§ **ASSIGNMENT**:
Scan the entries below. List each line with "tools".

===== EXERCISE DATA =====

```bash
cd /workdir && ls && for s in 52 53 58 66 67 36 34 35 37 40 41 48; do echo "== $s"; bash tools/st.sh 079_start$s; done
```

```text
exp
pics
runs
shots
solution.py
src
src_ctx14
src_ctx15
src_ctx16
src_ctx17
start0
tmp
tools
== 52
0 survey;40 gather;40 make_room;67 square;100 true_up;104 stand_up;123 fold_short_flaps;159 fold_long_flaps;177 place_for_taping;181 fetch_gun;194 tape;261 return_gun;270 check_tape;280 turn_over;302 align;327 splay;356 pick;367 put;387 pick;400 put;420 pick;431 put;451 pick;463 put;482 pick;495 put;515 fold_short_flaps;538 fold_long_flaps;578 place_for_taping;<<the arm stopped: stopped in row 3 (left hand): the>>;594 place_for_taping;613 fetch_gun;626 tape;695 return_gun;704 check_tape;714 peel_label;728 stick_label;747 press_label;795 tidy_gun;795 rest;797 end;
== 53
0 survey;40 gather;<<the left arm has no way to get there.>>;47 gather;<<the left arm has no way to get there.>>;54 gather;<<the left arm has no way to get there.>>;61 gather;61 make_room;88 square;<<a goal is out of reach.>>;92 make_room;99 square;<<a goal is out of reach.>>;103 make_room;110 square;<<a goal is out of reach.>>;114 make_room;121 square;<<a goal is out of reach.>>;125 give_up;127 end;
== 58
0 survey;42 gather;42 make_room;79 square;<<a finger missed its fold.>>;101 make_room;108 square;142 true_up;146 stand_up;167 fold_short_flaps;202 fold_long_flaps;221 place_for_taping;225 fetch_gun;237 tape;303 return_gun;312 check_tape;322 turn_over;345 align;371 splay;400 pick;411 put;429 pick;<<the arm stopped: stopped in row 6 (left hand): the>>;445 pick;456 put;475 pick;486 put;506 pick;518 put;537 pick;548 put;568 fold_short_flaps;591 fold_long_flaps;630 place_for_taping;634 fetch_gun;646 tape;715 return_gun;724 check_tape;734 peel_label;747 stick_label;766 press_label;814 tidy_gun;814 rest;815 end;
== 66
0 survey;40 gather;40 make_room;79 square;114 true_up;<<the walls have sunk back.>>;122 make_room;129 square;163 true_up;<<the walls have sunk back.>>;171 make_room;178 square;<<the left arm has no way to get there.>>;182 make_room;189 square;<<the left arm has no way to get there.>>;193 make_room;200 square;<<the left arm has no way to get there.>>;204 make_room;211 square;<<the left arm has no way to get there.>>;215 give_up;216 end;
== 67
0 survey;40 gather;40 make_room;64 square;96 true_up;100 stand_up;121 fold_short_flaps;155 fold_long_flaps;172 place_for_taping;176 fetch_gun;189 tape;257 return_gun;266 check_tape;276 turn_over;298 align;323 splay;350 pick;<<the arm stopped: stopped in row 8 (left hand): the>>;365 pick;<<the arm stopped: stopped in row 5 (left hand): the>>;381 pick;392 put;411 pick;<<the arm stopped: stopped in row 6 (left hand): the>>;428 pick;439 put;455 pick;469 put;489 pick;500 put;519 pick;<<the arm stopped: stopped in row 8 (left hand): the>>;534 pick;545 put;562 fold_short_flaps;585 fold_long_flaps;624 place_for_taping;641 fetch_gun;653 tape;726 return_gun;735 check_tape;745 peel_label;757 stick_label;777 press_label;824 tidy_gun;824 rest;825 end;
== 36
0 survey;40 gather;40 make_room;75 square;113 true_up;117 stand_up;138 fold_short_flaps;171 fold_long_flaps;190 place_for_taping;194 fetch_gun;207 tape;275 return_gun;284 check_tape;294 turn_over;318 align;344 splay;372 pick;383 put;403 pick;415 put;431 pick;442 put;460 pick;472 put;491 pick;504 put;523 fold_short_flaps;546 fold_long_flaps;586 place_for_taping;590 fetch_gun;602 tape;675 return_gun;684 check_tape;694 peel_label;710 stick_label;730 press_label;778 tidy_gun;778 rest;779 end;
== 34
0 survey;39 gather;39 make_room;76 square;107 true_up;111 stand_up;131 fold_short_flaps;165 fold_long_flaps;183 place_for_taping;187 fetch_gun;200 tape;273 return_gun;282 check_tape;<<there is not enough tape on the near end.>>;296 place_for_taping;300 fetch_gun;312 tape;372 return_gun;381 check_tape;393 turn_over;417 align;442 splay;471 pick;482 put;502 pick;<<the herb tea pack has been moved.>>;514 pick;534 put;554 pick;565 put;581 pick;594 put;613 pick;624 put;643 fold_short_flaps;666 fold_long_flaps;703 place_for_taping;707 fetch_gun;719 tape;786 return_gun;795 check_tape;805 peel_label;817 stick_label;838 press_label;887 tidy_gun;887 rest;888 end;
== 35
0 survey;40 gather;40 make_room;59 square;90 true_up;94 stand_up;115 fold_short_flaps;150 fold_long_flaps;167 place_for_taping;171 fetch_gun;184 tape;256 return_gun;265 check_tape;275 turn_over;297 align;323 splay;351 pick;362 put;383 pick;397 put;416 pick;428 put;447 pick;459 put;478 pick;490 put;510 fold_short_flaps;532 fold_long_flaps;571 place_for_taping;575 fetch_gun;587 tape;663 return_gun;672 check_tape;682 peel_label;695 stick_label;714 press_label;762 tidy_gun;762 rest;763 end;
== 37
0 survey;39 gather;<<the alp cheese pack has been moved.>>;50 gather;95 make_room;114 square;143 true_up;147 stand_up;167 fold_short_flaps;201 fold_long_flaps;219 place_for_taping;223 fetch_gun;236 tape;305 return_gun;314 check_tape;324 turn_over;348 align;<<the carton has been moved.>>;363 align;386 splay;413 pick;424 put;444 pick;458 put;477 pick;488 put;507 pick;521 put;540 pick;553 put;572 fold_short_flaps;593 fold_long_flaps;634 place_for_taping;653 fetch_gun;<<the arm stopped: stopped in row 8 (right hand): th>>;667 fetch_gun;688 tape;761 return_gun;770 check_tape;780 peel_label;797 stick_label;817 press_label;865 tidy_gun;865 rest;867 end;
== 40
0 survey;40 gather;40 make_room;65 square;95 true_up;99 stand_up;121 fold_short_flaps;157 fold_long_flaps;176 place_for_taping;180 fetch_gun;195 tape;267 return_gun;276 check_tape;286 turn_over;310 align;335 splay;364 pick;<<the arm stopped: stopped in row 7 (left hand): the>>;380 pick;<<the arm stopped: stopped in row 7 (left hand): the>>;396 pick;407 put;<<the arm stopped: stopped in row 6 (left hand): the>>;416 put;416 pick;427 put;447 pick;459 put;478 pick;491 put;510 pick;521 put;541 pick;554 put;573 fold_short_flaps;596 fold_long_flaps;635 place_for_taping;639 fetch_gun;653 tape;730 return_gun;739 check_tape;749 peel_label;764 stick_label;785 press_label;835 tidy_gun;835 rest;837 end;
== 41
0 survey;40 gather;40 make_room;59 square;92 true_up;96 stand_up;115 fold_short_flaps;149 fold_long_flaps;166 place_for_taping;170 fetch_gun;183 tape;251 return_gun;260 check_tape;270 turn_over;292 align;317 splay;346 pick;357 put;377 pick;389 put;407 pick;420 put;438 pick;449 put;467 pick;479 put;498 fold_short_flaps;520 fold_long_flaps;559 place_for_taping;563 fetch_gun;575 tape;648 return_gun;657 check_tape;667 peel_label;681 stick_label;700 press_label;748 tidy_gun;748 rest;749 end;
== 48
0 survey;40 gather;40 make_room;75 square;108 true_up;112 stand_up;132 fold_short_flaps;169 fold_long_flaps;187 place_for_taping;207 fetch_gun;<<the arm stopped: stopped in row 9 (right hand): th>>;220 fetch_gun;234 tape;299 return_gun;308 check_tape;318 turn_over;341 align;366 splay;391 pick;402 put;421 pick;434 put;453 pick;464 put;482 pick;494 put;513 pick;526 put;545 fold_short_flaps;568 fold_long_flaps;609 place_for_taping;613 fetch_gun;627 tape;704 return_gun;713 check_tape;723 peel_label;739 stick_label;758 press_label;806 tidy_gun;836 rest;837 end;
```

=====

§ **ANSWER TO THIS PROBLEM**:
cd /workdir && ls && for s in 52 53 58 66 67 36 34 35 37 40 41 48; do echo "== $s"; bash tools/st.sh 079_start$s; done
tools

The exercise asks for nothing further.